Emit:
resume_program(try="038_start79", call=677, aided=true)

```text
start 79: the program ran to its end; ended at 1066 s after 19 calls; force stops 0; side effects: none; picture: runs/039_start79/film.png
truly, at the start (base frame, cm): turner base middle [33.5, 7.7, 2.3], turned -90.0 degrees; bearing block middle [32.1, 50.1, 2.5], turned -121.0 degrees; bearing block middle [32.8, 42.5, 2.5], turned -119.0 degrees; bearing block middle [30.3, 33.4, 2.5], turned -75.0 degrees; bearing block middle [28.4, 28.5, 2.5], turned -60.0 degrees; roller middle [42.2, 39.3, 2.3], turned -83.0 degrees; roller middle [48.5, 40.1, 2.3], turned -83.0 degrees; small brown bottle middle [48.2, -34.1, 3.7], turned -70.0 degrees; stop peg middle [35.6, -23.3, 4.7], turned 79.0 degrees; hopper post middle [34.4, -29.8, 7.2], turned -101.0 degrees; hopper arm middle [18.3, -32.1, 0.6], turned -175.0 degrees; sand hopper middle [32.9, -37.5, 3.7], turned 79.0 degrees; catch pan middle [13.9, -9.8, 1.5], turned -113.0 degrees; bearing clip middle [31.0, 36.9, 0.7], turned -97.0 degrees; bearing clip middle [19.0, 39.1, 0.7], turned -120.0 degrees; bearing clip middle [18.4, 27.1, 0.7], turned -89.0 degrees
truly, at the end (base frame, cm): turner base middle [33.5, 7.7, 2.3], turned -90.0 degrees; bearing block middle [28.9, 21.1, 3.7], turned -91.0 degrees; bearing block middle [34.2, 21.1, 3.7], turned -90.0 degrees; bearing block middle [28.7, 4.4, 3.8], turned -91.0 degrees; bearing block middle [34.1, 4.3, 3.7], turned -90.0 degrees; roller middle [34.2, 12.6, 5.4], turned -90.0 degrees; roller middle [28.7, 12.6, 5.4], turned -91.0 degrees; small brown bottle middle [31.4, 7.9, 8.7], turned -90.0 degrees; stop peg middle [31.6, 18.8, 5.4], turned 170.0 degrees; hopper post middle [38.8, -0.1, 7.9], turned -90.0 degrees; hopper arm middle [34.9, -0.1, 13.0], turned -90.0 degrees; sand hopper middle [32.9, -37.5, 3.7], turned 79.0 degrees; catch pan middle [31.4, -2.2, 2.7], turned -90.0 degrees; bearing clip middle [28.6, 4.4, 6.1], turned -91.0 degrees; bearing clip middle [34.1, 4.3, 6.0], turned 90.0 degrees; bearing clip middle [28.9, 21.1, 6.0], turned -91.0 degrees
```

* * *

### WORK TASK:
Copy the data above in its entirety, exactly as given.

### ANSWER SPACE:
Emit:
resume_program(try="038_start79", call=677, aided=true)

```text
start 79: the program ran to its end; ended at 1066 s after 19 calls; force stops 0; side effects: none; picture: runs/039_start79/film.png
truly, at the start (base frame, cm): turner base middle [33.5, 7.7, 2.3], turned -90.0 degrees; bearing block middle [32.1, 50.1, 2.5], turned -121.0 degrees; bearing block middle [32.8, 42.5, 2.5], turned -119.0 degrees; bearing block middle [30.3, 33.4, 2.5], turned -75.0 degrees; bearing block middle [28.4, 28.5, 2.5], turned -60.0 degrees; roller middle [42.2, 39.3, 2.3], turned -83.0 degrees; roller middle [48.5, 40.1, 2.3], turned -83.0 degrees; small brown bottle middle [48.2, -34.1, 3.7], turned -70.0 degrees; stop peg middle [35.6, -23.3, 4.7], turned 79.0 degrees; hopper post middle [34.4, -29.8, 7.2], turned -101.0 degrees; hopper arm middle [18.3, -32.1, 0.6], turned -175.0 degrees; sand hopper middle [32.9, -37.5, 3.7], turned 79.0 degrees; catch pan middle [13.9, -9.8, 1.5], turned -113.0 degrees; bearing clip middle [31.0, 36.9, 0.7], turned -97.0 degrees; bearing clip middle [19.0, 39.1, 0.7], turned -120.0 degrees; bearing clip middle [18.4, 27.1, 0.7], turned -89.0 degrees
truly, at the end (base frame, cm): turner base middle [33.5, 7.7, 2.3], turned -90.0 degrees; bearing block middle [28.9, 21.1, 3.7], turned -91.0 degrees; bearing block middle [34.2, 21.1, 3.7], turned -90.0 degrees; bearing block middle [28.7, 4.4, 3.8], turned -91.0 degrees; bearing block middle [34.1, 4.3, 3.7], turned -90.0 degrees; roller middle [34.2, 12.6, 5.4], turned -90.0 degrees; roller middle [28.7, 12.6, 5.4], turned -91.0 degrees; small brown bottle middle [31.4, 7.9, 8.7], turned -90.0 degrees; stop peg middle [31.6, 18.8, 5.4], turned 170.0 degrees; hopper post middle [38.8, -0.1, 7.9], turned -90.0 degrees; hopper arm middle [34.9, -0.1, 13.0], turned -90.0 degrees; sand hopper middle [32.9, -37.5, 3.7], turned 79.0 degrees; catch pan middle [31.4, -2.2, 2.7], turned -90.0 degrees; bearing clip middle [28.6, 4.4, 6.1], turned -91.0 degrees; bearing clip middle [34.1, 4.3, 6.0], turned 90.0 degrees; bearing clip middle [28.9, 21.1, 6.0], turned -91.0 degrees
```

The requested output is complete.